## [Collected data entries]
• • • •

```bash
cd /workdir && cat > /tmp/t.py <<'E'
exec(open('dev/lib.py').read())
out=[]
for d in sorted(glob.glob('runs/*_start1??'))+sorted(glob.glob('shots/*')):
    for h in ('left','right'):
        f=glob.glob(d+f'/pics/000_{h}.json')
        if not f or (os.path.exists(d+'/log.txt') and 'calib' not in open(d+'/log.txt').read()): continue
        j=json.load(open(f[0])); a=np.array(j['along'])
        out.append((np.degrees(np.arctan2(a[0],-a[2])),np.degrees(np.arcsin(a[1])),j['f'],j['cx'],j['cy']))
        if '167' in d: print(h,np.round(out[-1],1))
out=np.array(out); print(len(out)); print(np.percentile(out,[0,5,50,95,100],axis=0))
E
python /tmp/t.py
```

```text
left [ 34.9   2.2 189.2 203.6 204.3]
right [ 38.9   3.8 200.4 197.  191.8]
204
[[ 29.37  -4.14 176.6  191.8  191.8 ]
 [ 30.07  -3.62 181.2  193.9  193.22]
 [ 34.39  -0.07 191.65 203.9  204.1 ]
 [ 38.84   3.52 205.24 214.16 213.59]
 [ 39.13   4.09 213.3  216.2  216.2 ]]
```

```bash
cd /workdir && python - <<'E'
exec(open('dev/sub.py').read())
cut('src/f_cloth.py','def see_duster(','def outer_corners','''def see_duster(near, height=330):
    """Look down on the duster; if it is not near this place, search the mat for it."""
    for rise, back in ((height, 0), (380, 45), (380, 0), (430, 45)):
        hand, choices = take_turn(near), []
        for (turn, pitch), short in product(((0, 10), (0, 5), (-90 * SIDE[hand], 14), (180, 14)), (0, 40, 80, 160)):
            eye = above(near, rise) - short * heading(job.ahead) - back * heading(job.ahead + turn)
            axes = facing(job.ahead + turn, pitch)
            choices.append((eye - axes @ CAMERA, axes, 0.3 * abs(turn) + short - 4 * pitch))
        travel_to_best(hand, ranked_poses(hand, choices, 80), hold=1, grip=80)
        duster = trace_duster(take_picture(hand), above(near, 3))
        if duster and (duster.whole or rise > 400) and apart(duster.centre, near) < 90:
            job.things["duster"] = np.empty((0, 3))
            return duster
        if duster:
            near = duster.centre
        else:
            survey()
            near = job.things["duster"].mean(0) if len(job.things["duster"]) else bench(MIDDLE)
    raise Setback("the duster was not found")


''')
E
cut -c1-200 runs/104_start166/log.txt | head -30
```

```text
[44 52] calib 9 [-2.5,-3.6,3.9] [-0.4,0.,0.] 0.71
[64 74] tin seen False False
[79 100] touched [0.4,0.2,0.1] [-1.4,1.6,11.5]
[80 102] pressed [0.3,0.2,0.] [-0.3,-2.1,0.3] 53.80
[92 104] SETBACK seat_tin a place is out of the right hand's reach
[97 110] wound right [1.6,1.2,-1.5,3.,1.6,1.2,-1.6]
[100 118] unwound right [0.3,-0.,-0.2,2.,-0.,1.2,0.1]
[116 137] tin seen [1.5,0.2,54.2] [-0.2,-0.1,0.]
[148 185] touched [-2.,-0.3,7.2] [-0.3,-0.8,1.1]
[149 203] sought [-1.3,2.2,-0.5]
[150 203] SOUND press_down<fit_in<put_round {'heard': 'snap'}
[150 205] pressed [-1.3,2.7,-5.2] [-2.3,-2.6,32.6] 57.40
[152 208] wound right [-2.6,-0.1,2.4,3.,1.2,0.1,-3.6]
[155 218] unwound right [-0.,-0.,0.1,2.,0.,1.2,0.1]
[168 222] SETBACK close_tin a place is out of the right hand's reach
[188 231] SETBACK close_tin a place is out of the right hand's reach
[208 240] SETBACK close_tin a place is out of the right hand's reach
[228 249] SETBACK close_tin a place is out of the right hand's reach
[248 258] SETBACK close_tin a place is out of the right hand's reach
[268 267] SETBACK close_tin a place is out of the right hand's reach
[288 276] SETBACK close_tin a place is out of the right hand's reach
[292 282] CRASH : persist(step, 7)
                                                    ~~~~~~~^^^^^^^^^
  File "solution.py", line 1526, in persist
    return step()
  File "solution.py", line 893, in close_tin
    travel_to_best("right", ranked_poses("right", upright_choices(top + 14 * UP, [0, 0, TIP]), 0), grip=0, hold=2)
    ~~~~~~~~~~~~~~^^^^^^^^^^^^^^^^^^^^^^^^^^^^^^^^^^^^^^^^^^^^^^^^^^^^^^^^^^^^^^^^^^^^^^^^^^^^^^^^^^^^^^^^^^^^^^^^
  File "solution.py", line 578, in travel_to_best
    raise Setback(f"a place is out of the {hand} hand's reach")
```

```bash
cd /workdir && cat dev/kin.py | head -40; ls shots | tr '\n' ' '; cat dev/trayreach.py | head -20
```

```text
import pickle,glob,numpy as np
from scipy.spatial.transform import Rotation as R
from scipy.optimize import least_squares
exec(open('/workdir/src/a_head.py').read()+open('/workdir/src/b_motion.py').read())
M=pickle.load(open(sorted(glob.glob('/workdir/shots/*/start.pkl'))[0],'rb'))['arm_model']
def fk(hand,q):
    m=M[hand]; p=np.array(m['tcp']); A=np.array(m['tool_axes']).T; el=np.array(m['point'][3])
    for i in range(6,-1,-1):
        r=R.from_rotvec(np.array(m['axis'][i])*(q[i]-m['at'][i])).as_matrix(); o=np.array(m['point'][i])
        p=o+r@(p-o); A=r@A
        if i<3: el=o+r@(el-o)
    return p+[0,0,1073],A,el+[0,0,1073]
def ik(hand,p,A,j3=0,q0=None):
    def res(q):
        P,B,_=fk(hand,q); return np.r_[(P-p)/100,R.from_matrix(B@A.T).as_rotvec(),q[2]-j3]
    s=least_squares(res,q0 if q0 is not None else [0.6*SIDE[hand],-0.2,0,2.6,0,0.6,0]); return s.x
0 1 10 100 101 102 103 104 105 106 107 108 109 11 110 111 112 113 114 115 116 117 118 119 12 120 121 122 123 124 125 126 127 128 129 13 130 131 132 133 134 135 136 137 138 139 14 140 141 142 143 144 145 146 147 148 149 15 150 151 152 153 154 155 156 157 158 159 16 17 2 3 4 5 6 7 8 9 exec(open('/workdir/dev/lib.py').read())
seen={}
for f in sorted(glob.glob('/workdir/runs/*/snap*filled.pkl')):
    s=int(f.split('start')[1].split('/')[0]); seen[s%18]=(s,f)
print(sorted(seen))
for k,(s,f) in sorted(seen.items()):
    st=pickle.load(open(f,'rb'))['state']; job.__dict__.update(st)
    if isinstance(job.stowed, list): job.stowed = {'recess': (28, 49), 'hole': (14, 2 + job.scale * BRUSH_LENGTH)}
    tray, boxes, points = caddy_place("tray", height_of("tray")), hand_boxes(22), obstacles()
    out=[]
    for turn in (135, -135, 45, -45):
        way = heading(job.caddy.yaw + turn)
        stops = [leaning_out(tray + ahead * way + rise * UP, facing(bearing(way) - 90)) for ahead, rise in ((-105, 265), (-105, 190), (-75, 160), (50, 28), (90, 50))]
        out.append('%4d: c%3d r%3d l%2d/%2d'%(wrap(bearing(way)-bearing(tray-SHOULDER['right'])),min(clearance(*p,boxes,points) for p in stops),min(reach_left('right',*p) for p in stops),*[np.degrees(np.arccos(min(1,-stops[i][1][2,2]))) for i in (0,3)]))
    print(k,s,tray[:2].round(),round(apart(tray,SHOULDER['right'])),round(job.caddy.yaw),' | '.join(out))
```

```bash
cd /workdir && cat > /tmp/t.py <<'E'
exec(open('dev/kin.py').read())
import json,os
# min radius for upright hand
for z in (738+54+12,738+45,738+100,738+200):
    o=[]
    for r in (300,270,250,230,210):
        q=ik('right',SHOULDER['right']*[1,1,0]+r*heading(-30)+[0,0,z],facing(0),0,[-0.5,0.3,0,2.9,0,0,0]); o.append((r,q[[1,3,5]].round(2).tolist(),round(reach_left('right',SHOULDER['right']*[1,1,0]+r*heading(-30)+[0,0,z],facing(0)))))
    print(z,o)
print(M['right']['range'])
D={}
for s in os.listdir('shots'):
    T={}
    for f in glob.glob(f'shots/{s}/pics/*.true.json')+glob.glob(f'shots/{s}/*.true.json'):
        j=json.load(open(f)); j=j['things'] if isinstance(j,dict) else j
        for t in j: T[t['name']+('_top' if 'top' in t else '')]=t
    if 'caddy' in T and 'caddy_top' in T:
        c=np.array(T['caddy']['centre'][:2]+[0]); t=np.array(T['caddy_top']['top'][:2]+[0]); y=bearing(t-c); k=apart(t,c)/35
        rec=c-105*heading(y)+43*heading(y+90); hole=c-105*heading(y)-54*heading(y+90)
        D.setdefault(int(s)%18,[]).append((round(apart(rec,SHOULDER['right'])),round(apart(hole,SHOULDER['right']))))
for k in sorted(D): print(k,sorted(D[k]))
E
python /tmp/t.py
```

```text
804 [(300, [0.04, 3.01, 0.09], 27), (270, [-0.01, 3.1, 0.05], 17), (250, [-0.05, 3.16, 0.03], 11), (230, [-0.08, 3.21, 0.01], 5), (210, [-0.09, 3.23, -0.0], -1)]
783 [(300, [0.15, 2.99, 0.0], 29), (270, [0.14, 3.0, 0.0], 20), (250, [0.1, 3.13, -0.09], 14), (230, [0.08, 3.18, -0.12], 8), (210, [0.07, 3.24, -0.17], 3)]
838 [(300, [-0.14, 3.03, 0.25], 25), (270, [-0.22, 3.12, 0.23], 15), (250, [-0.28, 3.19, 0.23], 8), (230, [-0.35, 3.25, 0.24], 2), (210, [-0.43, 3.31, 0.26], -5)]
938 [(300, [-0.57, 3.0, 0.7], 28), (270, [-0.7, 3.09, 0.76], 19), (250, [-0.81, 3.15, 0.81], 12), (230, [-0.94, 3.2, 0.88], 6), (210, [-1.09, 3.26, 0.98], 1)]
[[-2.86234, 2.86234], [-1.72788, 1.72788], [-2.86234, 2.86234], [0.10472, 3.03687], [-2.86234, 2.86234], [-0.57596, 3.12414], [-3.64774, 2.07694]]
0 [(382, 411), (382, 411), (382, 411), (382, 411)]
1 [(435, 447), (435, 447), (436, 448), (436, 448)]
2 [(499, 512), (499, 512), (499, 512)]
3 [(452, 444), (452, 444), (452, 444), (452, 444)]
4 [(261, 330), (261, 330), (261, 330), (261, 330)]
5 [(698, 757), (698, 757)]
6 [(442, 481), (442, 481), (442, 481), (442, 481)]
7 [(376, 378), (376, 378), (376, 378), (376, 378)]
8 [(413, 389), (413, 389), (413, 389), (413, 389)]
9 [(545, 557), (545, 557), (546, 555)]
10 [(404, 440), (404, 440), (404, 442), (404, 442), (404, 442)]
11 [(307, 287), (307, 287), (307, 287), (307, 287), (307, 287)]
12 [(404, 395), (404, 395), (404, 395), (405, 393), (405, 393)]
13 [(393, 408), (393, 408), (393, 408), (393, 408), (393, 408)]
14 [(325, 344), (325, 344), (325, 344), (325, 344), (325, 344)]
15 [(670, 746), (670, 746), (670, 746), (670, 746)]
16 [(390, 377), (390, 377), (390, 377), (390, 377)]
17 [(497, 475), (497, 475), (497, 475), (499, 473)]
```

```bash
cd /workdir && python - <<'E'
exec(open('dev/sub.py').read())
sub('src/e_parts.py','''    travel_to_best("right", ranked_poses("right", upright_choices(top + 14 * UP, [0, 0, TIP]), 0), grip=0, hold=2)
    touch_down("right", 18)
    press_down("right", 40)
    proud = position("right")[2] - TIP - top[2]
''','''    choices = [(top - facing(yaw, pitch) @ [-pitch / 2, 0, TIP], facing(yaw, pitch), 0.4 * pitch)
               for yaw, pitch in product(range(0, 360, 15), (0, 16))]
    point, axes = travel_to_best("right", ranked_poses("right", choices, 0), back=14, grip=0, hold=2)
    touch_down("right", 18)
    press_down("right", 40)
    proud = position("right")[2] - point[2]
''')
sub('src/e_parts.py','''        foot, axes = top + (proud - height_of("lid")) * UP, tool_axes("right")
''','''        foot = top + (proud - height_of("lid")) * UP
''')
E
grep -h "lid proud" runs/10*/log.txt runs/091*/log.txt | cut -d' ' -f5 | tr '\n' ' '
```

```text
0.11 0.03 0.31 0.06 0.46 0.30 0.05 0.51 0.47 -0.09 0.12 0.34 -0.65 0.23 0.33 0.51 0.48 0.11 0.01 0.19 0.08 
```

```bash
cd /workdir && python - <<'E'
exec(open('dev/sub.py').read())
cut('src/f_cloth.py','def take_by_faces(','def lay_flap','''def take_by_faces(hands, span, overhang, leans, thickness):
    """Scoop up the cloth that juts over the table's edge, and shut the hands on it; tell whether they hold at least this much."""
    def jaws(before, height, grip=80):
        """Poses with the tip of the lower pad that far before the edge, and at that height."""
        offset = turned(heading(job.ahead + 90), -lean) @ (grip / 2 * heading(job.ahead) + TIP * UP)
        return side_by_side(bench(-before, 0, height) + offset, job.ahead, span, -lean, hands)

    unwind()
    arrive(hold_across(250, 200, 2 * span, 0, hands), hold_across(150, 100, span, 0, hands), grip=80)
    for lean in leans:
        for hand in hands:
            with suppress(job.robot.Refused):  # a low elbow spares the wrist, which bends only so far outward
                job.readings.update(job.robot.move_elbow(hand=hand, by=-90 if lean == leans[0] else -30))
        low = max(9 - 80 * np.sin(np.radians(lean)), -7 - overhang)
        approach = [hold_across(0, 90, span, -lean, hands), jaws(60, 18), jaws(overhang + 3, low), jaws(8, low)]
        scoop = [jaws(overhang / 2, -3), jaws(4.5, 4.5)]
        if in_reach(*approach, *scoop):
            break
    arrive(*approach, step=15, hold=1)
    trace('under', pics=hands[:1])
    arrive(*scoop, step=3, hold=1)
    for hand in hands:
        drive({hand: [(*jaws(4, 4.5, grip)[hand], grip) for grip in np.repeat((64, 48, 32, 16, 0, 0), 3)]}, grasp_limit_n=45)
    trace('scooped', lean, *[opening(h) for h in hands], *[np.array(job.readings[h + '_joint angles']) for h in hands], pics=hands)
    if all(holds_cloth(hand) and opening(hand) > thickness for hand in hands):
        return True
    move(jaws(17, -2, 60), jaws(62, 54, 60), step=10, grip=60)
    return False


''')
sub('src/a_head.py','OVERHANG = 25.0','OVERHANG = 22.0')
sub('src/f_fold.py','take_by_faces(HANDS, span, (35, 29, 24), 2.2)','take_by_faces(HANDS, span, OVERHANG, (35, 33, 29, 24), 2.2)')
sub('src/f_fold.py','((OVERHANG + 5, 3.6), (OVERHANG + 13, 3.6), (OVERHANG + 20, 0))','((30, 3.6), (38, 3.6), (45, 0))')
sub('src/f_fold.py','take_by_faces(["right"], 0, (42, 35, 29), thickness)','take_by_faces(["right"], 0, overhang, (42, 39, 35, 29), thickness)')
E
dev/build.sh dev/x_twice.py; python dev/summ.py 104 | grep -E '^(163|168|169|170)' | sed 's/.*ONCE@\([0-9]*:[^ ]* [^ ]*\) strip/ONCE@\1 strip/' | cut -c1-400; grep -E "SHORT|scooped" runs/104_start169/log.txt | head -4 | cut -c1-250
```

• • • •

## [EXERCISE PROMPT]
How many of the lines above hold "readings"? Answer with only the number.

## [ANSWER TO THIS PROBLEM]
2